Late night US television hosts react with shock, anger to Capitol attack
Late night TV talk show hosts express anger and frustration at the violence at the US Capitol, offering somber monologues that plead for unity even as some aim pointed barbs at those they held responsible for the mobs’ actions.
“It was a terrible day in the history of this country,” says Jimmy Kimmel on his ABC show Wednesday. Over on CBS, Stephen Colbert calls it “a horrifying day that will go down in US history, however much longer that is.”
“If my grandfather were alive today and saw what was happening in the country that he fought for, he’d be disgusted,” says Jimmy Fallon on NBC. “People walking around with the flag upside down thinking they’re patriotic. Today was not patriotism. Today was terrorism.”
James Corden, who grew up in England, uses the perspective of an outsider to view the events, saying he always looked to the United States as a beacon of light and possibility.
“Today, people across the world would have looked at these pictures from Washington and they would have wondered what on earth has happened to this great country,” Corden says on CBS. But he adds “the America that they admire still exists.”
Kimmel ridicules some members of the mob, including one dressed as a Viking. “It was like a psychotic ‘Price is Right’ audience forcibly taking control of the Plinko wheel,” Kimmel says. He condemns those who “lit these fires.”
Colbert’s 14-minute monologue is the most scathing, calling out Trump’s most outspoken GOP supporters in Congress and the Senate for what he alleged were years of sowing the seeds for violence.
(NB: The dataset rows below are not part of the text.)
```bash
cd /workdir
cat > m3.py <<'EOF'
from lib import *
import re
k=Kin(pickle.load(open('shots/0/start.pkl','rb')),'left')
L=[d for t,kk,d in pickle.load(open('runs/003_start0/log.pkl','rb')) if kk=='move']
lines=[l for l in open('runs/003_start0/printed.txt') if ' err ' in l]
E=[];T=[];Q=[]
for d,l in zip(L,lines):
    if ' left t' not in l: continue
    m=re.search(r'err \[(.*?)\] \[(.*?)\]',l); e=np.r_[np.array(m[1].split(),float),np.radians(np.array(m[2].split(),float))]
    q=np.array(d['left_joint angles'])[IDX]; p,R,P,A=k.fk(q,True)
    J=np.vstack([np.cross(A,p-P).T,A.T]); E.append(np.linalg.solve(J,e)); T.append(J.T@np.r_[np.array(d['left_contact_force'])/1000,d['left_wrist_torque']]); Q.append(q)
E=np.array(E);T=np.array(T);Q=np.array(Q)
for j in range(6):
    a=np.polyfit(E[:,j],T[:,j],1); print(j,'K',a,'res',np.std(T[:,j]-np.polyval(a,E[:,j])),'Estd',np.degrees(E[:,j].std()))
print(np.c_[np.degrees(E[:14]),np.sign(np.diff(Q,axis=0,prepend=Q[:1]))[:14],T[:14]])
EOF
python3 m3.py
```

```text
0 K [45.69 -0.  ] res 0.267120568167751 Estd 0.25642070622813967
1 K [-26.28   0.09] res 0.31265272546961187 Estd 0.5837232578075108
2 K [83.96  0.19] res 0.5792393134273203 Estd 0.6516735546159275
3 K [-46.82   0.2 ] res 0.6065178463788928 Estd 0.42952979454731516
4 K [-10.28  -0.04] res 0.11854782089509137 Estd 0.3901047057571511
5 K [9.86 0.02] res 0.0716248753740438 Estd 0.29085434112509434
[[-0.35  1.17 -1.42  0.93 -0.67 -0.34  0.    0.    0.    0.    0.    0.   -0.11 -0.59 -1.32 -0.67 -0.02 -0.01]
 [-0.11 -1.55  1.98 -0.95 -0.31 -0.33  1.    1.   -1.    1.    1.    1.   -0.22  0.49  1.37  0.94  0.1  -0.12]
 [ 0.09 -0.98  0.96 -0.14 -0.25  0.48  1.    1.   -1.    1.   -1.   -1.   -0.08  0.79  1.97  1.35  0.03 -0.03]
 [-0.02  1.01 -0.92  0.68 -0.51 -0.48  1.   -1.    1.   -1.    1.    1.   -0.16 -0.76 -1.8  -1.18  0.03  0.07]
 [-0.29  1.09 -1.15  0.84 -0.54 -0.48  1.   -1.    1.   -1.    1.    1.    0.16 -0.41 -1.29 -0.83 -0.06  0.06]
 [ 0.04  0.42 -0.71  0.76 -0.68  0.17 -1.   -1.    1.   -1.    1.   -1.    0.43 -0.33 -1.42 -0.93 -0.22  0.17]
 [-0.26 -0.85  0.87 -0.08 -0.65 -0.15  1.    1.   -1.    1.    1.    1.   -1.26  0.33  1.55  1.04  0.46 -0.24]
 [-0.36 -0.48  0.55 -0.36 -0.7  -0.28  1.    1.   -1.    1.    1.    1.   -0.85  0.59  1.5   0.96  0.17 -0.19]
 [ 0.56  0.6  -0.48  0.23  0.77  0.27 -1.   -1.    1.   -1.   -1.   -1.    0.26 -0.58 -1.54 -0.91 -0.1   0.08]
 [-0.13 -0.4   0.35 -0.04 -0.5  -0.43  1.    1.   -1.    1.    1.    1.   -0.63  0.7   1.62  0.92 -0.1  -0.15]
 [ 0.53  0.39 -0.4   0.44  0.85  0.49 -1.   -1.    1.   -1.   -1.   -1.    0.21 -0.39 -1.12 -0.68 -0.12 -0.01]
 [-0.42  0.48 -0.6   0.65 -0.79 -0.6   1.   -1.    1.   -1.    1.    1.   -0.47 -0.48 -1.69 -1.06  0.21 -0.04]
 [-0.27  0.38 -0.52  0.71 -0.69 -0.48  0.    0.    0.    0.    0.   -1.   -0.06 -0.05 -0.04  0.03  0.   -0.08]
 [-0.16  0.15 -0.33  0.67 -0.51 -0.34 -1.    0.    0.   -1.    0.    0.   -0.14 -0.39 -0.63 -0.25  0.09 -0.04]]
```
“After five years of coddling this president’s fascist rhetoric, guess whose followers want to burn down the Reichstag?” he says. “Who could have seen this coming? Everyone. This is the most shocking, most tragic, least surprising thing I’ve ever seen.”
Several hosts wryly note the relatively restrained reaction from authorities and compare that to the way Black protesters have been treated.
“I wouldn’t even want to imagine his treatment or response to those people if they had been wearing Black Lives Matter hats instead of red MAGA ones,” Corden says.